Obtain the insulin gene
- Isolate the human insulin gene from human DNA or synthesize the gene in the lab.
Prepare a plasmid vector
- Select a plasmid that can replicate in the target bacterial host.
- Use restriction enzymes to cut the plasmid at specific sites to open it.
Insert the insulin gene
- Create compatible ends on the insulin gene (via restriction enzyme cuts or synthesis).
- Use DNA ligase to insert (ligate) the insulin gene into the opened plasmid, creating recombinant DNA.
Create recombinant DNA
- Confirm plasmid contains the inserted insulin gene.
Transform bacteria
- Make bacteria competent (chemical treatment, heat shock, or electroporation) to take up the plasmid.
- Use selectable markers (for example, antibiotic resistance) to identify transformed cells.
Grow and amplify
- Culture transformed bacteria so each cell divides and propagates the plasmid; scale up culture to increase protein yield.
Purify and process
- Isolate and purify the produced insulin protein from bacterial cultures.
- Perform processing/refolding or cleavage steps required to obtain functional, safe insulin.
Quality control and regulatory steps
- Test purity, activity, and safety according to pharmaceutical regulations before clinical use.

Alternative delivery/editing methods — quick recap

Viral vectors: package gene of interest into modified viruses to infect target cells.
Microinjection: inject DNA directly into cell cytoplasm or nucleus (commonly used for embryos).
Gene gun: accelerate DNA-coated particles into cells (useful for plant transformation).
CRISPR–Cas9: design guide RNA to target a precise sequence; Cas9 cuts and enables deletion or insertion at that site.

Applications

Medicine: production of therapeutic proteins (insulin, clotting factors, human growth hormone), gene therapies, and clinical trials.
Agriculture: crops engineered for pest resistance, herbicide tolerance, drought resistance, or bioremediation.
Animals and research: disease-resistant livestock (for example, avian influenza–resistant chickens) and genetically engineered model organisms (mice) for studying gene function.

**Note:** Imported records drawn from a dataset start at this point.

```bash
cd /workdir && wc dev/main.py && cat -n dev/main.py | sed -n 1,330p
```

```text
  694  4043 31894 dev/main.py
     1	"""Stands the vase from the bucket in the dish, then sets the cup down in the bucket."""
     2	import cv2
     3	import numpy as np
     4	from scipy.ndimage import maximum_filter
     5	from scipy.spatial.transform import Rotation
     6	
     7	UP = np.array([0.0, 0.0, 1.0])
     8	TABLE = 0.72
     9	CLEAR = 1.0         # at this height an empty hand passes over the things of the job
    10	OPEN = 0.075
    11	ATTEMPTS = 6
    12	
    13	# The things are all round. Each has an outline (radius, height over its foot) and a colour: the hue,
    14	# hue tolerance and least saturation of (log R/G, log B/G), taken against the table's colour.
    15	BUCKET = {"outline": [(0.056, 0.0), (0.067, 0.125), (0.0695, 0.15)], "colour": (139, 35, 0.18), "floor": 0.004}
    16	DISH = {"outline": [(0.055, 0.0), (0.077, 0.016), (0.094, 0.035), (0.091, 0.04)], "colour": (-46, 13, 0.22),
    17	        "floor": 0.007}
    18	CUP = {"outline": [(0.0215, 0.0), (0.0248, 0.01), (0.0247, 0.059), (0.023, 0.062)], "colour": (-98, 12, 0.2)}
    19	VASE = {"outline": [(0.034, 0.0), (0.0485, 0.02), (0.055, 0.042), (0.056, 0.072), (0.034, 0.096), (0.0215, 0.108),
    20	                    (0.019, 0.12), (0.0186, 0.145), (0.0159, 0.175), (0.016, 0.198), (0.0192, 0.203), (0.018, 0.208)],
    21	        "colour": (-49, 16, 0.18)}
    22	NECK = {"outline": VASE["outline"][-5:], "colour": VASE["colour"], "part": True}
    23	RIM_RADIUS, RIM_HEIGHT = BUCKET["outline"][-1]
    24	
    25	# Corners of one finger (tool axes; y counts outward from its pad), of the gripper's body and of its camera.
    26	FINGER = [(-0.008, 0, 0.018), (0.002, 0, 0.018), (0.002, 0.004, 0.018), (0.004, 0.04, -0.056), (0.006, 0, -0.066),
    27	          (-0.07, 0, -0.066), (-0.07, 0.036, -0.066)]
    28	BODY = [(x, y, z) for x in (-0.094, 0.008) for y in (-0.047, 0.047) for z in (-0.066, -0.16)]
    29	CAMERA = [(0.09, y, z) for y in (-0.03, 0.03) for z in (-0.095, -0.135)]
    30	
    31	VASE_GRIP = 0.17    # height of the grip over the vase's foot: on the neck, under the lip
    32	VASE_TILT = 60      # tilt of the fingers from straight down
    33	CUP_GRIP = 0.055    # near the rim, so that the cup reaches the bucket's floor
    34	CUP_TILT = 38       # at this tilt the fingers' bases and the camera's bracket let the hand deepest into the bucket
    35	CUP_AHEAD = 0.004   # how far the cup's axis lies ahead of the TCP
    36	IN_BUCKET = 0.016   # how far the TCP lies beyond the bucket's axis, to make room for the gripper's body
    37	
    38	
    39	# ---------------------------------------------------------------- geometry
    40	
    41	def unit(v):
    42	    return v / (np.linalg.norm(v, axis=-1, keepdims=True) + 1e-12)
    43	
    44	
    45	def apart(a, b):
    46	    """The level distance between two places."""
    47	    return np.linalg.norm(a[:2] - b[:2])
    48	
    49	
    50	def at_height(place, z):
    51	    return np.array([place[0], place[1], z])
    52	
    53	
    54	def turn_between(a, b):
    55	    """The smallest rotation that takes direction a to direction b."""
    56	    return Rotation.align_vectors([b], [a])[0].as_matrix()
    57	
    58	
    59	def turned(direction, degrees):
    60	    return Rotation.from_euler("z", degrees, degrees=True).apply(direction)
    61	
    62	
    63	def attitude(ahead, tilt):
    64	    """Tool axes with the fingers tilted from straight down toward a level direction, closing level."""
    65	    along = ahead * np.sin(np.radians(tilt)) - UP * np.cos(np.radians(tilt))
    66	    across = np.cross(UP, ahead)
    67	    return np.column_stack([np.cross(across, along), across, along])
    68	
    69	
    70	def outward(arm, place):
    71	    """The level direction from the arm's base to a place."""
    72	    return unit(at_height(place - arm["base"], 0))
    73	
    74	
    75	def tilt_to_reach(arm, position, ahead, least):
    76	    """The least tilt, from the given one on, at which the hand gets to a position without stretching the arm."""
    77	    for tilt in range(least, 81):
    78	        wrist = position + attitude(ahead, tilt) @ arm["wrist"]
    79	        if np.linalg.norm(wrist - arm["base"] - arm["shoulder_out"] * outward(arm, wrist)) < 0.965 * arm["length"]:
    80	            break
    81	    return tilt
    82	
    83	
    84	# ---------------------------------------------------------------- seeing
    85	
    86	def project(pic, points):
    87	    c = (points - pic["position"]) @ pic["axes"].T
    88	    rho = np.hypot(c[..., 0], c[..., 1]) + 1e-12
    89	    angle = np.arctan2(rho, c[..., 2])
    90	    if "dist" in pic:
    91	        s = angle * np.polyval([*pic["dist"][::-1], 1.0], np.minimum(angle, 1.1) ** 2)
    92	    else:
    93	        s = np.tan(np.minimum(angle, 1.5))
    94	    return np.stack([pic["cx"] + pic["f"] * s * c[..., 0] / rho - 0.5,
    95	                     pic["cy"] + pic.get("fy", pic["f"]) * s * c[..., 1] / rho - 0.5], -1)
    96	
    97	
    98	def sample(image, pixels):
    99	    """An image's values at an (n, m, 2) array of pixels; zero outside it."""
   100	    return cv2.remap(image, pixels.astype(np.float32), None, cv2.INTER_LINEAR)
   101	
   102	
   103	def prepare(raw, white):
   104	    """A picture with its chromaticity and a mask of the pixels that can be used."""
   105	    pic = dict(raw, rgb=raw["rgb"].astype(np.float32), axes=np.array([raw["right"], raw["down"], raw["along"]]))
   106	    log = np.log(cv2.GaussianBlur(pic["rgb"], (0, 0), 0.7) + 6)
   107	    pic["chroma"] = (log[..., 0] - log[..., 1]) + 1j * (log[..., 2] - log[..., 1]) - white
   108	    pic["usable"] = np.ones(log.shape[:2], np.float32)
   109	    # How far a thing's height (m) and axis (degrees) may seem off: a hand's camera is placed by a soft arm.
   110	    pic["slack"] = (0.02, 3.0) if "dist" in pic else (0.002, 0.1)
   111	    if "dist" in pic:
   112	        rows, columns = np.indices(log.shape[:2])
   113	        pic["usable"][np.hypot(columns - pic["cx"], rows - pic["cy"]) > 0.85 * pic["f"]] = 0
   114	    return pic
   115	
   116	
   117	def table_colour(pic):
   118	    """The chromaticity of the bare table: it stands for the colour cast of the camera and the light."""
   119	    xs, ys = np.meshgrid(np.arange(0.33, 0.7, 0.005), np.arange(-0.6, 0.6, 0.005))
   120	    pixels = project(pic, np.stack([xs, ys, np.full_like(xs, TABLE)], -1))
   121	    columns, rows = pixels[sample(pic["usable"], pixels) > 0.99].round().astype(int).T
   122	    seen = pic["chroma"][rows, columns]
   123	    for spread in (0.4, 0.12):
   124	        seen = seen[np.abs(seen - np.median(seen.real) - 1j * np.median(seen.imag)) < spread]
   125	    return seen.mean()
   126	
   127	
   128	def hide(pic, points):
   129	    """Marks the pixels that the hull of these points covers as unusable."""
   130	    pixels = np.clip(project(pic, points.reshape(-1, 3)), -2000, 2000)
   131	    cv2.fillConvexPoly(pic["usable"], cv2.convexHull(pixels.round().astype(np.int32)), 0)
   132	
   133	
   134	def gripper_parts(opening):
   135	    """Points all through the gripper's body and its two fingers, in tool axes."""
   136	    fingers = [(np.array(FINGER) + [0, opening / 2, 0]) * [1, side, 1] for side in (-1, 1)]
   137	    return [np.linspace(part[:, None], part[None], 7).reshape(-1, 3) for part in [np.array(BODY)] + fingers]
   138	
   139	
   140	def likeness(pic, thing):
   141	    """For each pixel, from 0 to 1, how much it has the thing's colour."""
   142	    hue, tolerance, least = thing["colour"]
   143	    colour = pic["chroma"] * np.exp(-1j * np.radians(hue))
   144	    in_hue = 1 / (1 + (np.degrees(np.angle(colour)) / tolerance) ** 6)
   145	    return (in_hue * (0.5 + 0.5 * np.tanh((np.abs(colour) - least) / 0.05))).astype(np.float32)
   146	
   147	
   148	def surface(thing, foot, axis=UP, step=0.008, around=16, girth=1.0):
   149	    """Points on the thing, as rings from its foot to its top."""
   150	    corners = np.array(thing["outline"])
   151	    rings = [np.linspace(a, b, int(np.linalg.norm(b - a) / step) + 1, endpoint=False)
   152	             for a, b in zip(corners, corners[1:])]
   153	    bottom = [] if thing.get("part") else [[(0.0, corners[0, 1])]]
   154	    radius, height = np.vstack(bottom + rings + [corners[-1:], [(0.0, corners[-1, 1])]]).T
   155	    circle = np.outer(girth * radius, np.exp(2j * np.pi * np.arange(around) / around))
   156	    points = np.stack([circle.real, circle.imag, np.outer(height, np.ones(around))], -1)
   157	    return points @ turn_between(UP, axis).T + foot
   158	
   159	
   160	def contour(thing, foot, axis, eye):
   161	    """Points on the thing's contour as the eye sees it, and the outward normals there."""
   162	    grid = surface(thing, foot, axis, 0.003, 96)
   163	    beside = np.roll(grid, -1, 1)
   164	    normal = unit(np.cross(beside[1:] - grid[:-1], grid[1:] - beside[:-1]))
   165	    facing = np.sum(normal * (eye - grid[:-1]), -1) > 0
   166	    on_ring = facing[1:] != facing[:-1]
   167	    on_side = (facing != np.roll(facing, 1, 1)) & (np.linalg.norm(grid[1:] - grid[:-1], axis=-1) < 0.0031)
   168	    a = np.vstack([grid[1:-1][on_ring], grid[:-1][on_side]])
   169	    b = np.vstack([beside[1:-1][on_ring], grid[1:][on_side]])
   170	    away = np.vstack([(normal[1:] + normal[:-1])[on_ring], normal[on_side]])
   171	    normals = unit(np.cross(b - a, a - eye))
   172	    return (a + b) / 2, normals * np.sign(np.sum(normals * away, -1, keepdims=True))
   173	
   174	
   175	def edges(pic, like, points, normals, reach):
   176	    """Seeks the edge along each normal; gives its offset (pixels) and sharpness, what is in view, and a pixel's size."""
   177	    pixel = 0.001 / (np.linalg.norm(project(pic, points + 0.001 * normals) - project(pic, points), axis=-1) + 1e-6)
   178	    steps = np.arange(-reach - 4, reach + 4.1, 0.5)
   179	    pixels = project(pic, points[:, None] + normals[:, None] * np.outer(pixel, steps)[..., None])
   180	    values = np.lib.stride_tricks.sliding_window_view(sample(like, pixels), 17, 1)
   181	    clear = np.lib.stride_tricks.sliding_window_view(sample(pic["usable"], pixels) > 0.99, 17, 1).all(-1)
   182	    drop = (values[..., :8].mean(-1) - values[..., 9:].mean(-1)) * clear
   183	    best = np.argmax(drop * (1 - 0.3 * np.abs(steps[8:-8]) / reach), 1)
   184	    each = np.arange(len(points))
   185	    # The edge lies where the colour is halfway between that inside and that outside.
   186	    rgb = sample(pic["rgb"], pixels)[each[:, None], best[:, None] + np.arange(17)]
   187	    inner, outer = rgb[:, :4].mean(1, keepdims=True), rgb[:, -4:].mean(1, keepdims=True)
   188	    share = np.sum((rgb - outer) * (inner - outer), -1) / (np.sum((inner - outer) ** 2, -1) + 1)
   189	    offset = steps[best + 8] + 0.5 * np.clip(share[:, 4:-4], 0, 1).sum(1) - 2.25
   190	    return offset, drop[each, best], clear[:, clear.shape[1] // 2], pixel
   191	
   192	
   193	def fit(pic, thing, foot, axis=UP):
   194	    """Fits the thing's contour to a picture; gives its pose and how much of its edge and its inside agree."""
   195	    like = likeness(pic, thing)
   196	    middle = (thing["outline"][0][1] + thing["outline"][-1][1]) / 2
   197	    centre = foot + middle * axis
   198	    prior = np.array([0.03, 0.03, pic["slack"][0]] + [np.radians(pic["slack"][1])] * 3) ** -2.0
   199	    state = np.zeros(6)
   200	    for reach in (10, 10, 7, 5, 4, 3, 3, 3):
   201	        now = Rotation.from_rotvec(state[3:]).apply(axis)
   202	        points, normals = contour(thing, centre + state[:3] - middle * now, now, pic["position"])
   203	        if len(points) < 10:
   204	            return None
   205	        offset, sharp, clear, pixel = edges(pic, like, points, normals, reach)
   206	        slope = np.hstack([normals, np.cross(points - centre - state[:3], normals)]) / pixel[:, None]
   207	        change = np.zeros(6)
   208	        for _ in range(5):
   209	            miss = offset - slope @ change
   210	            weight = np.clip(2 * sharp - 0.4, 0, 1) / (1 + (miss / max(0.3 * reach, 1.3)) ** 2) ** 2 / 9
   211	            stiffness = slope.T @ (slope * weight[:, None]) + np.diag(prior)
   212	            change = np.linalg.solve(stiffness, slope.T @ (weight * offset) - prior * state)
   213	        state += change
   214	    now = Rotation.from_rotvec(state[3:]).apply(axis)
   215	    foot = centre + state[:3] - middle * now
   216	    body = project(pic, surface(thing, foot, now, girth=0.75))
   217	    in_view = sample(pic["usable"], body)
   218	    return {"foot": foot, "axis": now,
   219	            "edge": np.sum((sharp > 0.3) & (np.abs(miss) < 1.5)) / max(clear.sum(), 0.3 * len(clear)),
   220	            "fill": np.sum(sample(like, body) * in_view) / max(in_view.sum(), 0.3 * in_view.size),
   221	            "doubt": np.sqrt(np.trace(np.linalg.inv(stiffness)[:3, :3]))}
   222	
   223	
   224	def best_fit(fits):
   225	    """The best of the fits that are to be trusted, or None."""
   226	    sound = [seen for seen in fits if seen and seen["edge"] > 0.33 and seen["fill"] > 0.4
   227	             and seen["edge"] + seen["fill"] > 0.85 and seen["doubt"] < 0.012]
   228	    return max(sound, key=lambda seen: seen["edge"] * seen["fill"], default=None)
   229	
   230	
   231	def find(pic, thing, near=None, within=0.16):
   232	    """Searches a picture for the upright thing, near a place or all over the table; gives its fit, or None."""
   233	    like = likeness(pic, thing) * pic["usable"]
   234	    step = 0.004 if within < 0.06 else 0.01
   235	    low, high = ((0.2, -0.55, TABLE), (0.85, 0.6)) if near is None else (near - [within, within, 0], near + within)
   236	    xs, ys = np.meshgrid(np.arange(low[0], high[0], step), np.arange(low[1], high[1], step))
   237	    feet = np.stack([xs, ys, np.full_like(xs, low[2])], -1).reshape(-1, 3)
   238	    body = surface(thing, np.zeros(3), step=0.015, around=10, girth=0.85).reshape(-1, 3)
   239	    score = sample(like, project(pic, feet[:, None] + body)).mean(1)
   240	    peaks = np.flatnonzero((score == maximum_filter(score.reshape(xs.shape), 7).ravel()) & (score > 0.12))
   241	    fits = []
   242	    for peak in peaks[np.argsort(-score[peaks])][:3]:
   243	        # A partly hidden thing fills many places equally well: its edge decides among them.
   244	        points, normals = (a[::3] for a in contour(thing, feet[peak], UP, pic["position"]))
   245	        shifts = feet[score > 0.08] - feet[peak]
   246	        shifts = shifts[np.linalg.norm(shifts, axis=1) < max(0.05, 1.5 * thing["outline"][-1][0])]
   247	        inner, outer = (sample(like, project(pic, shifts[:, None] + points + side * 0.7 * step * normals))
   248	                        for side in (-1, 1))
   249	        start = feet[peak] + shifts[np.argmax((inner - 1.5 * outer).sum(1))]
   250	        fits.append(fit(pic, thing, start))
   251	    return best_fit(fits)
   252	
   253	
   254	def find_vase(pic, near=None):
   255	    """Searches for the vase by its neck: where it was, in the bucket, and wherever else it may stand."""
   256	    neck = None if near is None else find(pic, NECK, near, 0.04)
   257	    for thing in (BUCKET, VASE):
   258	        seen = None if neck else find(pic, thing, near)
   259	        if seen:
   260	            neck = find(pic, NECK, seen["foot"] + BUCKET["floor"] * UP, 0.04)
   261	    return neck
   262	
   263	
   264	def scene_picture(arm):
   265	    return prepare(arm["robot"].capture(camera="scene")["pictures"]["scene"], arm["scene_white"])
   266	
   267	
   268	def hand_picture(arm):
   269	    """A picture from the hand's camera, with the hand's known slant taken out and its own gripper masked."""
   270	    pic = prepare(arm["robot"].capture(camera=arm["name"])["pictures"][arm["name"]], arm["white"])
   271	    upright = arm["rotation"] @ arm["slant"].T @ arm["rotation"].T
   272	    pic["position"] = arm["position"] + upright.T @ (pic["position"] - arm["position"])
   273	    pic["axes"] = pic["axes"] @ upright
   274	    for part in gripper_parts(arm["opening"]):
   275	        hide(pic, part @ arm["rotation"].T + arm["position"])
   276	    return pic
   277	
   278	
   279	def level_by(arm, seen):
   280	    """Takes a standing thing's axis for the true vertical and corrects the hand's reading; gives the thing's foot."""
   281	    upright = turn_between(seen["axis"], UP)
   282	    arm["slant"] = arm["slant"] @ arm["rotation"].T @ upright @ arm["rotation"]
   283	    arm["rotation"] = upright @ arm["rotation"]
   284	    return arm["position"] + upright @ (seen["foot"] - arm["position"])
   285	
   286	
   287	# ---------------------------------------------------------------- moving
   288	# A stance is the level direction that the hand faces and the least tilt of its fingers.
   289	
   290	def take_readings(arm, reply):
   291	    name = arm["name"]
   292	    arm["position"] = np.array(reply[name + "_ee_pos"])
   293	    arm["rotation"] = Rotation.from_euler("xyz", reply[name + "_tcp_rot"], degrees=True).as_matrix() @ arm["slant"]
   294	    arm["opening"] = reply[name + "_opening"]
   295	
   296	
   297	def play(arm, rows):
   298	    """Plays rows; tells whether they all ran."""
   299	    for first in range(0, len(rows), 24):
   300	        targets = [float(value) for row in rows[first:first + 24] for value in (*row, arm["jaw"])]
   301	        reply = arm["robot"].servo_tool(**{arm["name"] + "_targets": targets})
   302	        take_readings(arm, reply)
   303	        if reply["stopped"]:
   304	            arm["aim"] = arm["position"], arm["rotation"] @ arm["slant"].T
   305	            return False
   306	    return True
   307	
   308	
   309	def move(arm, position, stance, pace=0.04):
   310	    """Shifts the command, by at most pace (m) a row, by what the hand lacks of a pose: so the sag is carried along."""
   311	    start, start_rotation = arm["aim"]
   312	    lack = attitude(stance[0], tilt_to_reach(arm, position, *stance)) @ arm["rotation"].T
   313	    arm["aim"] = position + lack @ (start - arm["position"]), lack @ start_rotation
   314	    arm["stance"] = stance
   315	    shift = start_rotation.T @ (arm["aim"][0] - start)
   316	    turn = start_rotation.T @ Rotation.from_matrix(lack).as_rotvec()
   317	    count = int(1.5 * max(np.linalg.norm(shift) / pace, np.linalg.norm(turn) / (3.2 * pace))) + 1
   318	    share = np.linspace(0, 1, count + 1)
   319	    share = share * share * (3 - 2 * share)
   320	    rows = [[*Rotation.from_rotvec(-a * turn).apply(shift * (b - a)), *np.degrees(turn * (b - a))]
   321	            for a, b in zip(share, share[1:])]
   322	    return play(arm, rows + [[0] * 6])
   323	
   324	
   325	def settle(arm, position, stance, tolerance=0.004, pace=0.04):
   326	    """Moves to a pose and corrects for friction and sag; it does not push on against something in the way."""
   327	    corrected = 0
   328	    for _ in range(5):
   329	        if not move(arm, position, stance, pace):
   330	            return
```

Ethical and societal considerations

Examples of issues to evaluate:

Animal welfare: impacts on engineered animals and their wellbeing.
Environmental/ecological risks: potential gene flow to wild populations and unintended ecological consequences.
Equity and access: who benefits from technologies and who bears the risks.
Need for regulation, oversight, and ongoing bioethical discussion.

Careers

Genetic engineering is a growing field with expanding career opportunities across research, biotechnology, medicine, agriculture, and regulatory sectors.